A concise introduction to Koopman operator theory and the Extended Dynamic Mode Decomposition
Christophe Patyn, Geert Deconinck
TL;DR
This paper provides a concise, notation-consistent overview of Koopman operator theory and its algorithmic intersections with Dynamic Mode Decomposition (DMD), Extended Dynamic Mode Decomposition (EDMD), and kernel EDMD. It clarifies how nonlinear dynamics admit a linear representation on observable functions, and how eigenfunctions, eigenvalues, and Koopman modes underpin both theory and practical data-driven approximations. The discussion covers autonomous, non-autonomous, and partially observable systems, introducing delay-embedding (Takens) to handle partial observability and detailing dictionary-based EDMD alongside kernel-based extensions for scalability. By connecting core theory to concrete algorithms, the work aims to provide a clear, usable framework for applying Koopman methods to complex nonlinear systems with consistent notation.
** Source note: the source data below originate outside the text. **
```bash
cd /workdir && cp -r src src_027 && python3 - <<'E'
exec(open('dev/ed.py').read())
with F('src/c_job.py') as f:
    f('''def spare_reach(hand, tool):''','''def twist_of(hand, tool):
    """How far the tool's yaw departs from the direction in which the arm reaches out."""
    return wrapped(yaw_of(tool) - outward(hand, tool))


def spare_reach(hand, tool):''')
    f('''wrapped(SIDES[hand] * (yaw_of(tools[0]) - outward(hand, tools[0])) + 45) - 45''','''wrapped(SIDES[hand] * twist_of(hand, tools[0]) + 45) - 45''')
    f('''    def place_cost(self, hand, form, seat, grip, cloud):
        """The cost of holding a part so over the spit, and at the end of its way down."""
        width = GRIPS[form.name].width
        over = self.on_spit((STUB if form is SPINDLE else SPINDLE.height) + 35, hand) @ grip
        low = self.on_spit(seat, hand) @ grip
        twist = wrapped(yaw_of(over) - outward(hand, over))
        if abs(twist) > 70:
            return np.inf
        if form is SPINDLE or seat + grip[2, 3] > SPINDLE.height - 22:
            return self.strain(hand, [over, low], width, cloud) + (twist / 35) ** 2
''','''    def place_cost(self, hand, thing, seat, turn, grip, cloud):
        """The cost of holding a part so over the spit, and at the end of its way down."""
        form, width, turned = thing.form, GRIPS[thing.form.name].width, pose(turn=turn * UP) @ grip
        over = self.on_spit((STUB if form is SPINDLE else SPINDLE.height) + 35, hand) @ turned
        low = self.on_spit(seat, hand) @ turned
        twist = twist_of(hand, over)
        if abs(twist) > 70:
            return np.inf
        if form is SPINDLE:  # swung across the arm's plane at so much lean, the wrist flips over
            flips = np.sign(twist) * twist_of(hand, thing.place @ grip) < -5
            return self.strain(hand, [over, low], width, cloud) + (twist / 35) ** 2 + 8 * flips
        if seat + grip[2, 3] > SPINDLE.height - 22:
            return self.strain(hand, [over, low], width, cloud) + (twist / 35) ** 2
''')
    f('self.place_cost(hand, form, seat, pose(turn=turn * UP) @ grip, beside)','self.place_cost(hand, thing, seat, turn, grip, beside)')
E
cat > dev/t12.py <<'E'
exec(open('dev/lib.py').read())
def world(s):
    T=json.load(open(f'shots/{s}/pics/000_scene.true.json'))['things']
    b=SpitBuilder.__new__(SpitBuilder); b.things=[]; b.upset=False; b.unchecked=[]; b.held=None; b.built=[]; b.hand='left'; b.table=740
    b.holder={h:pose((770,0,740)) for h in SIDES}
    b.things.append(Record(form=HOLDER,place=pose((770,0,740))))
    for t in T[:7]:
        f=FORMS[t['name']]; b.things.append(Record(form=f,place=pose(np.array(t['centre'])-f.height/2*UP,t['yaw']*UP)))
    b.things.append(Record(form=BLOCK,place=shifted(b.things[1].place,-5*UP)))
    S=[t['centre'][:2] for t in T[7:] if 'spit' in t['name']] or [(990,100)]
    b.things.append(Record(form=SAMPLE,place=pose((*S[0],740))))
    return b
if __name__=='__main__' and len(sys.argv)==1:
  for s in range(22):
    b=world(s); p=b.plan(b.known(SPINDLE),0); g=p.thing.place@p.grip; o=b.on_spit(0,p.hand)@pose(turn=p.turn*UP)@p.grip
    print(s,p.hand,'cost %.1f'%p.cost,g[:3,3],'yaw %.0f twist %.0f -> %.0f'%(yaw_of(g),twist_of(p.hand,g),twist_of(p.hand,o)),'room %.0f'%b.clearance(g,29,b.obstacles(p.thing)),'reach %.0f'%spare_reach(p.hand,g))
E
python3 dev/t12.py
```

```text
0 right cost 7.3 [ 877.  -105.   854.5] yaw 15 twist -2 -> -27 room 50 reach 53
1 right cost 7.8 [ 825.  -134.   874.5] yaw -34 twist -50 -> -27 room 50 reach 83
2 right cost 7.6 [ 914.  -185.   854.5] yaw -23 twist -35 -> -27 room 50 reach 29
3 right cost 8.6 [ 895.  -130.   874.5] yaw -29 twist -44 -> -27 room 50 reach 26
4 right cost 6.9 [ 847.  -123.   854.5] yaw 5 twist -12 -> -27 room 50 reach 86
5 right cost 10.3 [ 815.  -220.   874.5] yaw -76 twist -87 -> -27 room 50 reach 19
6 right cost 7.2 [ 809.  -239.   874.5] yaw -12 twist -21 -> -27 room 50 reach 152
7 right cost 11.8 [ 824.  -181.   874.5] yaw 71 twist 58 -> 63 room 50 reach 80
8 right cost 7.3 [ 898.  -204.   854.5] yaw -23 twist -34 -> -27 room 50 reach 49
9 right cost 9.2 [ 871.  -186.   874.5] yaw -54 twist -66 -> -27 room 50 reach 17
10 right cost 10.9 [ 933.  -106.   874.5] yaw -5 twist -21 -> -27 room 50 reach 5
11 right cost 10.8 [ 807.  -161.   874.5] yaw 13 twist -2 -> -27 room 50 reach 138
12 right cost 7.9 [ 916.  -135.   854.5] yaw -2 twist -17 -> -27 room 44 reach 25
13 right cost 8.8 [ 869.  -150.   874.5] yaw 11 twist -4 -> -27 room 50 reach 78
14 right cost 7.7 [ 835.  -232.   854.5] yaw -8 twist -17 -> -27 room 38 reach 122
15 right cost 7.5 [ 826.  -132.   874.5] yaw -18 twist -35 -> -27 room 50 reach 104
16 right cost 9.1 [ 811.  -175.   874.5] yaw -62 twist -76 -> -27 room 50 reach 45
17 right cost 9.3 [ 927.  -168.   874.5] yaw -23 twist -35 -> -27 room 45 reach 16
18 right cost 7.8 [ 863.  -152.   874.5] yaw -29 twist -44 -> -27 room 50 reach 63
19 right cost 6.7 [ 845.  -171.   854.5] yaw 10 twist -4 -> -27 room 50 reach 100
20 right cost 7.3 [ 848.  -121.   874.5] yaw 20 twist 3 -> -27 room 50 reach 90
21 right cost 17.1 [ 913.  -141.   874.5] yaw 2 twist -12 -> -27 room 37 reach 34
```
The practical impact lies in offering researchers a unified reference that links spectral theory to computable approximations across a range of system classes.
Abstract
The framework of Koopman operator theory is discussed along with its connections to Dynamic Mode Decomposition (DMD) and (Kernel) Extended Dynamic Mode Decomposition (EDMD). This paper provides a succinct overview with consistent notation. The authors hope to provide an exposition that more naturally emphasizes the connections between theory and algorithms which may result in a sense of clarity on the subject.